Electric vehicles (EV) importers and enthusiasts state the European Commission’s initiatives to impose hefty tariffs on China imported and produced EVs will largely impact its CO2 emission goals.
Last week, Member States voted in favour of passing the European Commission’s tariffs on electric vehicles produced and imported from China.
The introduction of imposing harsh tariffs stems from concerns that Chinese EVs are being sold at low prices because of government subsidies. In turn, The European Commission notes that this gives Chinese companies an unfair advantage over European manufacturers.
Commenting on the imminent implementation of the tariffs, Founder and Moderator of EV Malta Community Luke Zammit, tells MaltaCEOs.mt that it is important to understand the context behind tariffs and that despite the intention to favour European automakers, some are against them.
Mr Zammit shares that the Chinese Government started pushing EV use around 20 years ago, 10 years before the EU showed interest.
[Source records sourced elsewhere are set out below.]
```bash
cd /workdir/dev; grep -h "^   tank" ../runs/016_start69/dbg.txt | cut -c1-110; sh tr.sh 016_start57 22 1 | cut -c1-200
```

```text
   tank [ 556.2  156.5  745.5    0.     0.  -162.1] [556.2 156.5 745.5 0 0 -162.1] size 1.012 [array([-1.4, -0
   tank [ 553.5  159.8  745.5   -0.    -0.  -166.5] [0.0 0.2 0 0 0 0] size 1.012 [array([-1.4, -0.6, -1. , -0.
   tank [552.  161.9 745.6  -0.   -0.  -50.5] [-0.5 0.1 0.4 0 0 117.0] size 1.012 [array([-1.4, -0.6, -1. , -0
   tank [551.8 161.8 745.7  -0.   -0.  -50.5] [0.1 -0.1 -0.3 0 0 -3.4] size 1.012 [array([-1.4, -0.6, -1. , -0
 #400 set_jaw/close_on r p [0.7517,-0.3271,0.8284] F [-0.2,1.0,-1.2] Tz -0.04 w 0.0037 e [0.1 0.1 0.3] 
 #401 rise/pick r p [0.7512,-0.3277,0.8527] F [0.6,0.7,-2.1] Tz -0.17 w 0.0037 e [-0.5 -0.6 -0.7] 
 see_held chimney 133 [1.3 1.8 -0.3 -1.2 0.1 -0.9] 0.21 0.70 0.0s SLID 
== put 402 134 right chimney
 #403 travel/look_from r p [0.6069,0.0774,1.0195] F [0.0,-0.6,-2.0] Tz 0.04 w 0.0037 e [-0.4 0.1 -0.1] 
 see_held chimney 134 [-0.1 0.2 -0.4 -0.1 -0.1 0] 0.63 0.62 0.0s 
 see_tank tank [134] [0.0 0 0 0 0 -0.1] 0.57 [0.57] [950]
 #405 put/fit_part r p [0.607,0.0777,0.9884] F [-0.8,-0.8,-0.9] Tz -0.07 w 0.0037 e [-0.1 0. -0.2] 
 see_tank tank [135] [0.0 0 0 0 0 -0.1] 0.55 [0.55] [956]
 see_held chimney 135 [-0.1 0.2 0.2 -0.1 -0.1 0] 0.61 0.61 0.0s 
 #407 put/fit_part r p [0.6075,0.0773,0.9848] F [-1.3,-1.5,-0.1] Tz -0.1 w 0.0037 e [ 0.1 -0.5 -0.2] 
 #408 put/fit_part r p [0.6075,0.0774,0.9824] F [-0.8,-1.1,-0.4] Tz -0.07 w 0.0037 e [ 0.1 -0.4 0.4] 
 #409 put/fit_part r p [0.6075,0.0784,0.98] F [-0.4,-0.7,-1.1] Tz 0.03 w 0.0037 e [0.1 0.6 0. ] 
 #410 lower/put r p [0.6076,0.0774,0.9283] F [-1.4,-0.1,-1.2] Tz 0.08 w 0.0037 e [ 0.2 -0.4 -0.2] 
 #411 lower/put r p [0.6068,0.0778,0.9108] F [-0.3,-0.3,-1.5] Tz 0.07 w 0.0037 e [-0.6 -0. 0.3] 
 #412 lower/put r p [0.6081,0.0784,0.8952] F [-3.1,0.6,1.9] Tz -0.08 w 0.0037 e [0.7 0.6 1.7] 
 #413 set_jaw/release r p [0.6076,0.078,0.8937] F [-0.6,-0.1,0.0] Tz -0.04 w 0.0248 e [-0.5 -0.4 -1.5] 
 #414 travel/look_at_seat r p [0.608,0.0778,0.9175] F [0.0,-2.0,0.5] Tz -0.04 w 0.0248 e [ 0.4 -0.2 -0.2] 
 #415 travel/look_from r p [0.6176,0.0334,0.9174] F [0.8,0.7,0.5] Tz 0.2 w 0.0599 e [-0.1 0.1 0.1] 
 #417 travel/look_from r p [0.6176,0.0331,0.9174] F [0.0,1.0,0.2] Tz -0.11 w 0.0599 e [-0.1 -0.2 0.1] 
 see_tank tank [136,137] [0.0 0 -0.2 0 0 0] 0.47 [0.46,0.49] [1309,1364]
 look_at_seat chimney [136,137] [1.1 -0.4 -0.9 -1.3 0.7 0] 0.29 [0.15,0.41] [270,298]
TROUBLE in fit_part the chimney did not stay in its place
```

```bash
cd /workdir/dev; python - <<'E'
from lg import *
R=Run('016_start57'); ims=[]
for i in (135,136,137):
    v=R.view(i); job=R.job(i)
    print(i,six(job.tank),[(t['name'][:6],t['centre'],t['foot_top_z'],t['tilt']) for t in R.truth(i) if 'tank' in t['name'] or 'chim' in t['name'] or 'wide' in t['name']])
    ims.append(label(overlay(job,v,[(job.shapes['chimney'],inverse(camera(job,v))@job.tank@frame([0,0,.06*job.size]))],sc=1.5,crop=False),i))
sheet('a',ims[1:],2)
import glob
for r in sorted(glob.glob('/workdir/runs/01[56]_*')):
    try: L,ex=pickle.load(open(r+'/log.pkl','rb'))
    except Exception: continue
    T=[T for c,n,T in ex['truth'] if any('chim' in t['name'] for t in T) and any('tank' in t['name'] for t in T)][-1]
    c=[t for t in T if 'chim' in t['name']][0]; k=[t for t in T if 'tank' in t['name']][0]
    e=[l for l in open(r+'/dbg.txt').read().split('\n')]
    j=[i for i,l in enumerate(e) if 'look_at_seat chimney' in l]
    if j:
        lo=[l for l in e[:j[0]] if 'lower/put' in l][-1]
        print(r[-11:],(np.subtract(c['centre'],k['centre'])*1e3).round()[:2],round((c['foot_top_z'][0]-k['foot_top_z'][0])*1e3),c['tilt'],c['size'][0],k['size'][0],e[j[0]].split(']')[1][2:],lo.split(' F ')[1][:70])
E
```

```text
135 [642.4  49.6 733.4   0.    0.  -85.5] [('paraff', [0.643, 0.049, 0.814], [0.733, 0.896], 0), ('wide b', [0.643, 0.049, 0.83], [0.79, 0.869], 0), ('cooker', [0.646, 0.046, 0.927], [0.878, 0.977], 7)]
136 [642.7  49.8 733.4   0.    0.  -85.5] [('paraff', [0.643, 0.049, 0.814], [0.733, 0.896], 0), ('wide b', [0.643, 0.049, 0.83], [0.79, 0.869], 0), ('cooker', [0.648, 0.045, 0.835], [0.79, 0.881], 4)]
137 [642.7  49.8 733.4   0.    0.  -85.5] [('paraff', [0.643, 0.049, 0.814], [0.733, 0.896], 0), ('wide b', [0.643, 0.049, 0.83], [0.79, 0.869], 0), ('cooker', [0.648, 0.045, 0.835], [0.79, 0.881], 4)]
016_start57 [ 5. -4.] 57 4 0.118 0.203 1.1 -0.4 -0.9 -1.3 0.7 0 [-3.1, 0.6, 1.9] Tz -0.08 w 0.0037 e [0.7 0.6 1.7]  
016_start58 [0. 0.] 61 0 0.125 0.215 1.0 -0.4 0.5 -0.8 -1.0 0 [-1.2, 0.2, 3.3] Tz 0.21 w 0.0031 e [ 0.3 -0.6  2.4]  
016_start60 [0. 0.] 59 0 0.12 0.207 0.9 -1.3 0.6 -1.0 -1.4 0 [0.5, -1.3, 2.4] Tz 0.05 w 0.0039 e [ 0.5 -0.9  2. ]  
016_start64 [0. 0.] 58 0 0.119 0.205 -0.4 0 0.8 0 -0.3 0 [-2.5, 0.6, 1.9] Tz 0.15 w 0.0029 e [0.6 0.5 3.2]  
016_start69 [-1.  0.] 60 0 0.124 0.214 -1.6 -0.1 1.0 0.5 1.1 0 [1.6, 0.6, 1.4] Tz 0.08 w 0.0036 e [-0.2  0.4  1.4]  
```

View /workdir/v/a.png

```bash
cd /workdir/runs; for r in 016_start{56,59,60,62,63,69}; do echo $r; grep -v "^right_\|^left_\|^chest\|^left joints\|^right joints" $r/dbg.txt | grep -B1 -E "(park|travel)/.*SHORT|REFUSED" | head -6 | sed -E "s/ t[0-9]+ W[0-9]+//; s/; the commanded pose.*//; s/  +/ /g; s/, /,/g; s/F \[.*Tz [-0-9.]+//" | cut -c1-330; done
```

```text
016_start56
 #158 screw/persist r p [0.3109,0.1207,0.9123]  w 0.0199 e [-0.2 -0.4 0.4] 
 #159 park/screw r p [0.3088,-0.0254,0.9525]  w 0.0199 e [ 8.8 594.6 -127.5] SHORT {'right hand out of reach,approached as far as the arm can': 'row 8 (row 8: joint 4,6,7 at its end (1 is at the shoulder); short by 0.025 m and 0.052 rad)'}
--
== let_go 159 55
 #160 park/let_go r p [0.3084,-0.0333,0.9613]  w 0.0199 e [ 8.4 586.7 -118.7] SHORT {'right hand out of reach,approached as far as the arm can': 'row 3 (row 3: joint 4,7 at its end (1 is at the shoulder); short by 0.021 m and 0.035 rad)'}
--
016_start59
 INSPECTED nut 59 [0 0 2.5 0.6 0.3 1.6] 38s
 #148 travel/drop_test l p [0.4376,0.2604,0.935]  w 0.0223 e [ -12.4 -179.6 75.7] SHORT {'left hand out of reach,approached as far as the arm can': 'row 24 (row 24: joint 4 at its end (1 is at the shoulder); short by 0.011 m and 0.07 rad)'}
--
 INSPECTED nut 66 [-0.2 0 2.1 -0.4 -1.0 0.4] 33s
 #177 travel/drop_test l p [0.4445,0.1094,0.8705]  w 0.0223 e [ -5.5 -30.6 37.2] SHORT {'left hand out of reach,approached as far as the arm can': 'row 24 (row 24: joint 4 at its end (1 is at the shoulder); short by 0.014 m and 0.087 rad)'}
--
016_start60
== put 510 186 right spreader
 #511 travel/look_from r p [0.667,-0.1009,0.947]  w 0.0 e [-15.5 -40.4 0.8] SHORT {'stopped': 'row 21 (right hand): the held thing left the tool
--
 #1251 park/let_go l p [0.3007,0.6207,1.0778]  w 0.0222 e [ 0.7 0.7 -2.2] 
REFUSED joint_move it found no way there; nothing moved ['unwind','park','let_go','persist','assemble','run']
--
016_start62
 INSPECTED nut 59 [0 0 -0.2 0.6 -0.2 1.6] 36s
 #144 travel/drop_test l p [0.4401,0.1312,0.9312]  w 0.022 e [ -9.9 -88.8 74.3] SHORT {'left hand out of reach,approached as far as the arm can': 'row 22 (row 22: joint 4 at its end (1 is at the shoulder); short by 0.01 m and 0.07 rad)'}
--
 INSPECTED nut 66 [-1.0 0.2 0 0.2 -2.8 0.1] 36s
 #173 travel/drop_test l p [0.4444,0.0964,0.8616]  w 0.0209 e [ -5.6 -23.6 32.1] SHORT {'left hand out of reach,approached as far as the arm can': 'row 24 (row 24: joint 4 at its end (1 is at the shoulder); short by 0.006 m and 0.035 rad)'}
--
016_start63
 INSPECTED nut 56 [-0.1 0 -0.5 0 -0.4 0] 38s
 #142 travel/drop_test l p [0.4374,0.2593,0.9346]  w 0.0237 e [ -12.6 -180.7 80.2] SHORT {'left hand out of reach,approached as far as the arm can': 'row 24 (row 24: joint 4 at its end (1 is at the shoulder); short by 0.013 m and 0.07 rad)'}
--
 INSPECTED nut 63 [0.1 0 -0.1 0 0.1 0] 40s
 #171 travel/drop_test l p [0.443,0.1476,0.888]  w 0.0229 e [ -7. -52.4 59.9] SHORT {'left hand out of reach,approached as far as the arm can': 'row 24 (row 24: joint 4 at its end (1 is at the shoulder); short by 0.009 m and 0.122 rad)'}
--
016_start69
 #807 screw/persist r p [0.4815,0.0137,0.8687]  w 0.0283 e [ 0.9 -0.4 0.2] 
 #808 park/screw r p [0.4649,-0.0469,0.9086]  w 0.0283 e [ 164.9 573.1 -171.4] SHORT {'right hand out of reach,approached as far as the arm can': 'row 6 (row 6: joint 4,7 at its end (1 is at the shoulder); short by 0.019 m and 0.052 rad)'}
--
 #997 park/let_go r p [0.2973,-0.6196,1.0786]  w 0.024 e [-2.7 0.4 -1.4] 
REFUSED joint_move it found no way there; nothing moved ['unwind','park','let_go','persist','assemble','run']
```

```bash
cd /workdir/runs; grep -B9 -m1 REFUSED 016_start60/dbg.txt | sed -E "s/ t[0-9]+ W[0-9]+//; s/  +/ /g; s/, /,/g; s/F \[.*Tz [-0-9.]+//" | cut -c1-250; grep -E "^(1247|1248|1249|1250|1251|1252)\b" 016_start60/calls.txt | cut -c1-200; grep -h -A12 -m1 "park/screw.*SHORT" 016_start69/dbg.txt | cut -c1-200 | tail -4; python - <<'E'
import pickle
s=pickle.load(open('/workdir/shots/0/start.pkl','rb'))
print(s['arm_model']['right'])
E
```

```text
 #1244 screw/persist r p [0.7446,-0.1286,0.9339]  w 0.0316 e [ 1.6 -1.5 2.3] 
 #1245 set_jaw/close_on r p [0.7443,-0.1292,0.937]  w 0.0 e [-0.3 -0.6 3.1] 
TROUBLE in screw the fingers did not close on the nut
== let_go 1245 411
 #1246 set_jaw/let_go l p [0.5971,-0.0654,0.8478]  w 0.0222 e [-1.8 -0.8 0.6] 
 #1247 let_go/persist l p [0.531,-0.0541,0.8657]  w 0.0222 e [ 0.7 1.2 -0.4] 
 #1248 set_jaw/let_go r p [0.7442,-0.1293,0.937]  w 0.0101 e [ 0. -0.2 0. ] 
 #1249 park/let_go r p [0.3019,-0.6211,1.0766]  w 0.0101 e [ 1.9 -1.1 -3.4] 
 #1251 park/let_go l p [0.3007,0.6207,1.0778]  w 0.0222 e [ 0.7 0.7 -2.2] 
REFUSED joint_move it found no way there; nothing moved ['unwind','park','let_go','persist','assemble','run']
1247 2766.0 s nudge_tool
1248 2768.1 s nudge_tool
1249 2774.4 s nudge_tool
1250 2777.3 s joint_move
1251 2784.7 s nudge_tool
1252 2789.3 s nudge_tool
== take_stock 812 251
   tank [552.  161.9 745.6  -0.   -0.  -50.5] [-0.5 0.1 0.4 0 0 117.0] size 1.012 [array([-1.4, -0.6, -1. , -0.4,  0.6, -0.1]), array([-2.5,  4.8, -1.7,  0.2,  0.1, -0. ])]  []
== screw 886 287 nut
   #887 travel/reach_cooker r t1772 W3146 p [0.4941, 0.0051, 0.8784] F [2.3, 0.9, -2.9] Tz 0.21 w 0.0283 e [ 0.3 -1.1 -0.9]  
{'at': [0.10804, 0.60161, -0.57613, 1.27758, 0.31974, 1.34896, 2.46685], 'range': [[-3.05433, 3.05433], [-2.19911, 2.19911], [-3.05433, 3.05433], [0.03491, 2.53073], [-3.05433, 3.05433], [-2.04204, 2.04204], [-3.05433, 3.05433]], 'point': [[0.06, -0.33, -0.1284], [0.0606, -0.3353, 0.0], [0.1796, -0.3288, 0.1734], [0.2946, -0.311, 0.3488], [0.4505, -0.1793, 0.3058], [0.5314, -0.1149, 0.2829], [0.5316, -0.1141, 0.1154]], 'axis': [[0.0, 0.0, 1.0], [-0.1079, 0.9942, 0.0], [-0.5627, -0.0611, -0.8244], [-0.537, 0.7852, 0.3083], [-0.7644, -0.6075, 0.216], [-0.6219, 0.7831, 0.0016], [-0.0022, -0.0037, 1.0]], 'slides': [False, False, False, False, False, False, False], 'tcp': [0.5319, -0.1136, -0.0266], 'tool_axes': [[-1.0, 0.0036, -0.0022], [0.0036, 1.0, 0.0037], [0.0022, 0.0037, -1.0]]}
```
In that decade, he adds, China gained significant advantage on the market, not only in terms of labour but also when it comes to resources and components that are needed to build an EV battery.
“Subsequently, the Chinese Government introduced subsidies not only for prospective buyers but also those that manufacture,” he says.
Now, he remarks, the EU is claiming that European automakers are disadvantaged “which might be the case.”
However, he acknowledges that various European manufacturers are afraid of the repercussions, notably because they are heavily reliant on the Chinese market. Despite having to sell EVs at a higher price, “European brands’ business is dependent on sales in China.”
“If the Chinese Government decides to retaliate, European companies stand to lose much more than China and that is why there was a situation where many were against the tariffs,” Mr Zammit remarks.
He believes that the EU should tap into its funds and “subsidize the cost of producing an EV at the manufacturing level in Europe.”
Ultimately, he adds, if the EU’s intention is to reach the no petrol and diesel sales target by the stipulated date, countries need to find a way forward “and Chinese cars were a stepping stone in reaching that target.”
Back in 2022, the European Parliament had approved the ban on new petrol and diesel cars in the European Union (EU) from 2035.
Asked to react on the development, Stefan Deguara, CEO of GasanZammit Motors – the local agent for Chinese electric vehicle maker BYD – notes that the EU’s tariff hike could increase costs for European consumers, potentially slowing the adoption rate of affordable EVs.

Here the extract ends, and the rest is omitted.